Assuming a median intestinal pH value close to 7, the pKa of IPOPA suggests that this substance will be predominantly in its ionized form at physiological pH. It is generally thought that ionized substances do not readily diffuse across biological membranes. Therefore it could be concluded that the diffusion across biological membranes of IPOPA will be hampered. The substance is corrosive and therefore it could enhance penetration by local necropsy of GI tissues. In the gastro-intestinal tract hardly any degradation of the substance is to be expected.

In an acute oral toxicity study, the oral LD50 in male/female Sprague-Dawley rats was determined to be 909 mg/kg bw in a study conducted similarly to OECD Guideline 401 (Manciaux, 1998). These observations may indicate significant absorption of the test substance.

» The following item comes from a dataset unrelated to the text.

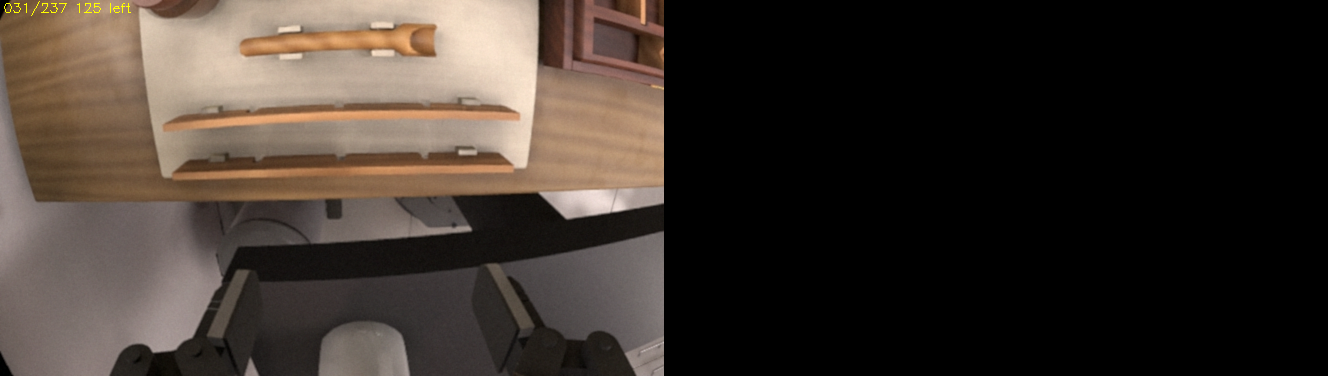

The oral absorption factor is set to 50%, based on the anticipated hampered diffusion of IPOPA as an ionized substance. The results of the toxicity studies do not provide reasons to deviate from this proposed value. 

Respiratory absorption

Given the vapour pressure of 40 HPa, IPOPA is not a highly volatile substance and the availability for inhalation as a vapour is limited. Once in the respiratory tract, the very hydrophilic substance may be retained within the mucus, and subsequently absorption may occur. Absorption directly across the respiratory tract epithelium by passive diffusion is favoured in view of the moderate log Kow value. Based on the above considerations, the inhalatory absorption factor is set to 100%.

Dermal absorption

In view of its high water solubility and moderate log Kow, penetration into the lipid-rich stratum corneum and hence dermal absorption might be limited although its physical form (liquid) and low molecular weight (< 200) favour dermal absorption.

As IPOPA is a corrosive substance, absorption/penetration will be enhanced. In addition, IPOPA has been identified as a skin sensitiser. It can be concluded that uptake must have been occurred although it may only have been a small fraction of the applied dose.

Generally default values of 10% and 100% are used for dermal absorption, based on molecular weight and log Kow value (ECHA guidance on IR&CSA, R.7c). The dermal absorption factor might therefore set to 100% (default), based on a molecular weight < 500 and a log Kow in the range of -1 to 4. However it is also generally acknowledged that dermal absorption will not be higher compared to oral absorption; as a result, the dermal absorption factor for IPOPA is set to 50%. The results of the toxicity studies do not provide reasons to deviate from this proposed value.



The high water solubility and low molecular weight predict that the substance will distribute widely through the body.



In view of the low log Kow and the high water solubility, IPOPA is not expected to accumulate in the body (lung, adipose tissue, stratum corneum).



Once absorbed, the aliphatic carbons as well as the primary nitrogen will undergo extensive hydroxylation, followed by rapid sulfation or glucuronidation. Direct conjugation at the nitrogen in the parent compound is expected. Also extensive cleavage of the ether bound is anticipated.



Given the high water solubility and low molecular weight, IPOPA and its metabolites will be mainly excreted via the urine.